A formula in which each variable occurs at most once is said to be a linear-formula ([1, 2]). A linear-hypersubstitution for algebraic systems of type $((n);(n))$ is a mapping $\sigma_{_{\small{t,F}}}$ which maps $n$-ary operation symbols $f$ to $n$-ary linear-terms $\sigma_{_{\small{t,F}}}(f)$ and $n$-ary relational symbols $\gamma$ to $n$-ary linear-formulas $\sigma_{_{\small{t,F}}}(\gamma)$. Any linear-hypersubstitution $\sigma_{\small{t,F}}$ can be extended to a mapping $\widehat{\sigma}_{_{\small{t,F}}}$ on the set of all linear- terms of type $(n)$ and linear-formulas of type $((n);(n))$. A binary operation “$\circ_{_{\small{lin}}}$” on $Hyp^{lin}((n);(n))$ the set of all linear-hypersubstitutions for algebraic systems of type $((n);(n))$ can be defined by using this extension.

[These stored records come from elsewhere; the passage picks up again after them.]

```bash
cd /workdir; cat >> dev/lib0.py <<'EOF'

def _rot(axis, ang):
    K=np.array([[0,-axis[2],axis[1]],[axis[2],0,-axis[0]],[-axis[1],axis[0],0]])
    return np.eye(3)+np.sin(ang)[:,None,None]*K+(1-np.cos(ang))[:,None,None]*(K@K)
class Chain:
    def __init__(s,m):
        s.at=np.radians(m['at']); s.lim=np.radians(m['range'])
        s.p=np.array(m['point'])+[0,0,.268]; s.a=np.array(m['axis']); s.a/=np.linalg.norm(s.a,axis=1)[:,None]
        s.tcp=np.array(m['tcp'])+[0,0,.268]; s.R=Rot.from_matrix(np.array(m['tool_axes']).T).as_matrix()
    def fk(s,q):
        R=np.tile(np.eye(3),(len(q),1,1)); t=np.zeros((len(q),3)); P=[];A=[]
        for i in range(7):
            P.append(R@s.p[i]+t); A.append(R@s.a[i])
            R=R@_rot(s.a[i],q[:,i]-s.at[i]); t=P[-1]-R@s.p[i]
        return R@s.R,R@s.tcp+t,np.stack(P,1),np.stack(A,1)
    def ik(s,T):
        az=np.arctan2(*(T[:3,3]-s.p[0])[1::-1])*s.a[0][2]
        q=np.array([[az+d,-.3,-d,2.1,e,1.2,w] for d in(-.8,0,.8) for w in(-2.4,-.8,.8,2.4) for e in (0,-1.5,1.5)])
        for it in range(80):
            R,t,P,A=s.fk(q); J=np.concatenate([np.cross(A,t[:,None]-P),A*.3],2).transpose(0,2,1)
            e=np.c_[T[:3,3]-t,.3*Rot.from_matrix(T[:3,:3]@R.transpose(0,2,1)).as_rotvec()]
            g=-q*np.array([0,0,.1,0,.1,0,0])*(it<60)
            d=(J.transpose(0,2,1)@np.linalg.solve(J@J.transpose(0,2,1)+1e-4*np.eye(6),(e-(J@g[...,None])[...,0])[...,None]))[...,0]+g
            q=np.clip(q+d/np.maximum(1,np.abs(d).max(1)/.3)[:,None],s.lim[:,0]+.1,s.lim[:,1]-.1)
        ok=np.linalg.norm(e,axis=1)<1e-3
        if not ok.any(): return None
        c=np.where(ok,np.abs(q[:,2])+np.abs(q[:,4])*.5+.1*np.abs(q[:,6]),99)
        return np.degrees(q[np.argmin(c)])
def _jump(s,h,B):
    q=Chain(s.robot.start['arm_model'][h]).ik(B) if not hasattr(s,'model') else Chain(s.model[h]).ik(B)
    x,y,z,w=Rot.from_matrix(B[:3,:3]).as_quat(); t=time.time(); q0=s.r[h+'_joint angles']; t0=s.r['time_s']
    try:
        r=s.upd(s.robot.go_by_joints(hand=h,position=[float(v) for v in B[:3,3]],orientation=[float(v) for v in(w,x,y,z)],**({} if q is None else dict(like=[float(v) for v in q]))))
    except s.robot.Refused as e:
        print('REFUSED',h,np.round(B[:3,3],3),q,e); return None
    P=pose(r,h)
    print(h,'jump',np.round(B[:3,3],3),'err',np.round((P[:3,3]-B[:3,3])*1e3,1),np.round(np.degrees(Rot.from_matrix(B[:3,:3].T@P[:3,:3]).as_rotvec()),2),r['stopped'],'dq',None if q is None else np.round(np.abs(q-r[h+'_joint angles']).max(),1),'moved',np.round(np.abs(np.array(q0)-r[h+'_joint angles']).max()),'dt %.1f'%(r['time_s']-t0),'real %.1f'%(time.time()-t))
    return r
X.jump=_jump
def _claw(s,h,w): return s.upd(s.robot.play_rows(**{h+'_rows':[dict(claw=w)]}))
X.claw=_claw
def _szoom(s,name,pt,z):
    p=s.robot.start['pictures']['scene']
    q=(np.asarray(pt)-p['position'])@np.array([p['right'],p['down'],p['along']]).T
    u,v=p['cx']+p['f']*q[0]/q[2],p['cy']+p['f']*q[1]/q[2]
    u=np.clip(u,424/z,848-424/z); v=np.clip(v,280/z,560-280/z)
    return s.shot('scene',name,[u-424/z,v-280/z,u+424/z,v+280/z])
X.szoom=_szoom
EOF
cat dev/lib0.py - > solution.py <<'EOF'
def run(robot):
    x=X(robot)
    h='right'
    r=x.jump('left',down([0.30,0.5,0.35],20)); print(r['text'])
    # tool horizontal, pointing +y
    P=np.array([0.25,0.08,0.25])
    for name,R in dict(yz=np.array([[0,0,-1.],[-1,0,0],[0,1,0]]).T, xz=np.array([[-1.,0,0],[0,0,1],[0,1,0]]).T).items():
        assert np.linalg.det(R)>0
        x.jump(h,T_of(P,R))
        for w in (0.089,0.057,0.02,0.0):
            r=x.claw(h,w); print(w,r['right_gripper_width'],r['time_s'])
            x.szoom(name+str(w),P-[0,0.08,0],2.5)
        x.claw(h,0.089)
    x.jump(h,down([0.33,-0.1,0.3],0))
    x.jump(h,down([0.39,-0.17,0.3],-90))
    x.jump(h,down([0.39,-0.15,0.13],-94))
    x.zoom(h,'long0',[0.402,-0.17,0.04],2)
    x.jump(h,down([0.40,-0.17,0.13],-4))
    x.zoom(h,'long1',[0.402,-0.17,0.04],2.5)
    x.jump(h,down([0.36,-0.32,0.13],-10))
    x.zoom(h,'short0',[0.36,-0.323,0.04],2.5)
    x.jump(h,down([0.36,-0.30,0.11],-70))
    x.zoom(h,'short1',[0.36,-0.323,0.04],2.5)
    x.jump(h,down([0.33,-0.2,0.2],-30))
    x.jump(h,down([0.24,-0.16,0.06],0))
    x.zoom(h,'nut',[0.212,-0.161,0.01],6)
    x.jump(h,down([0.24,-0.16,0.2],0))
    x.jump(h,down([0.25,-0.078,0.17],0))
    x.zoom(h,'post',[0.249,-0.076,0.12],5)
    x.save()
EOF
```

The set $Hyp^{lin}((n);(n))$ together with the identity linear-hypersubstitution $(\sigma_{_{\small{t,F}}})_{_{\small{id}}}$ which maps $(\sigma_{_{\small{t,F}}})_{_{id}}(f):=f(x_{1},\ldots,x_{n})$ and $(\sigma_{_{t,F}})_{_{\small{id}}}(\gamma):=\gamma(x_{1},\ldots,x_{n})$ forms a monoid. The concept of an idempotent element plays an important role in semigroup theory [3]. In this paper, we characterize the idempotent of the monoid of linear-hypersubstitutions for algebraic systems of type $((n);(n))$.